Don’t blame people.  Keep the discussion positive.  People won’t change their behavior because big oil is evil.  They will change their behavior if they can save some money or live more comfortably.  Tell someone that a regular car costs $150 a month to fuel, but an electric car costs about $40 and you will get somewhere.  Tell them that SUVs are bad for the planet and you will get nowhere.

Keep the discussions about the present whenever possible.  Even if everything you say is true about the droughts and famines that will hit in the next century, it is hard to care.  In fact, it isn’t clear that we should care, but that is getting off topic.  I need to get dinner ready and I have a conference call in the morning.  I’ll worry about next century when I have some free time.  For now, just tell me about how upgrading the grid will help keep me employed or how shopping at my local farmer’s market will make my dinner tastier.

This is just an outline.  I really do have a conference call in the morning, so I’m not going to construct a full argument for environmentalism.  But, this is a much better place to argue from than where we are now.

Choir Preaching

If there is one thing I hate it is preaching to the choir.  I don’t care if I’m the preacher, in the choir or just an innocent bystander.  It really bugs me.  I find it so distasteful that I have a hard time seeing how anyone could like it.  But, like it someone must since many people make a good living by doing it.

I should start out by saying that this doesn’t mean I have a problem any time two or more people agree with each other.  There is value in like minded people discussing topics.  No one agrees about everything, so when like minded people have a discussion, they can skip over the broad areas of agreement and focus on the areas that need work.  What I am talking about is when two or more people agree with each other and all they are willing to discuss is the things that they agree about.  And, not only that, they act very excited and threatened while having a discussion with people who agree with them about the things that they agree upon.  I’m thinking of Rush Limbaugh and Michael Moore (If you never noticed that Limbaugh and Moore are the same, you probably don’t mind choir preaching as much as I do).

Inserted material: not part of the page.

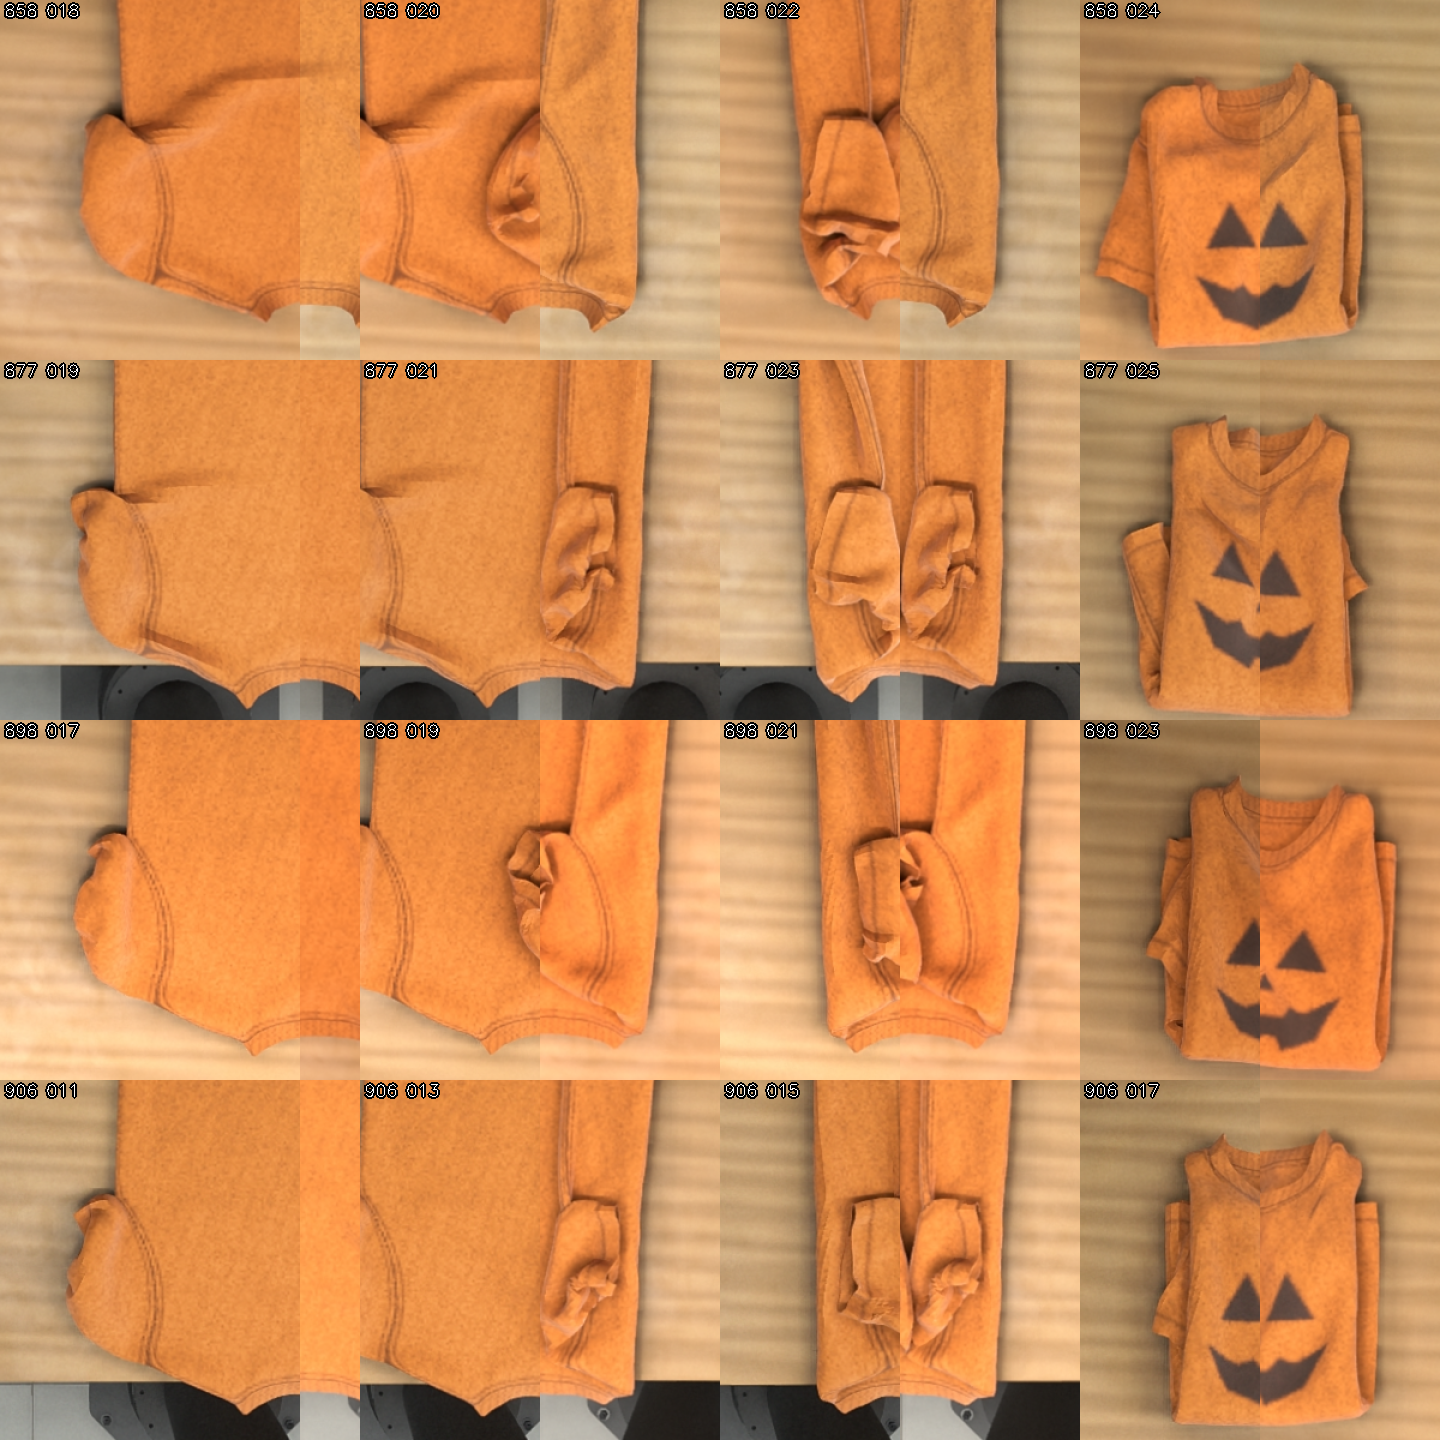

One of the main reasons why I hate it so much is that it is completely pointless.  I know a lot of people on the left that think Rush and Bill O’Reilly are scary and that they are hurting this country.  My response is that neither one has ever made a difference.  No one has ever had an open mind about a topic (or a left leaning view) and heard one of them talk and said, “I see his point and it’s a good one!”  It just doesn’t happen.  The only people that like what they have to say are the people who start out with the same beliefs.  If they find it entertaining, so be it.  But, it isn’t anything to worry about because it doesn’t do anything.

Another reason I hate it so much is that it is so smug.  Whether it’s Christopher Hitchens railing against Mother Theresa or Michael Moore railing against GM, there is an incredible self-satisfied arrogance.  Since they are only talking to people who share their opinions, there is no need to reflect on those opinions.  Why should Hitchens try to see things from a Catholic’s point of view when he’s talking to a room full of atheists?  Why should Moore try to see things from management’s perspective when he is talking to a room full of union members?  And since their audiences never disagree with them, they naturally start to feel pretty smart.

And another reason I hate it is because it leads to sloppy thinking.  I’m not a biologist, but I have it on good authority that Richard Dawkins was one of the best once upon a time.  Since he published “The God Delusion” and it became a best seller, he’s more crack pot than thoughtful.  Charlton Heston was talented and engaging.  But get him in front of an NRA meeting and he was a raving lunatic.  People get a little success preaching to the choir and they squander their talents.

It is a free country, so if people enjoy feeling vindicated by ignoring opposing views, that is their business.  I just wish I didn’t have to witness it.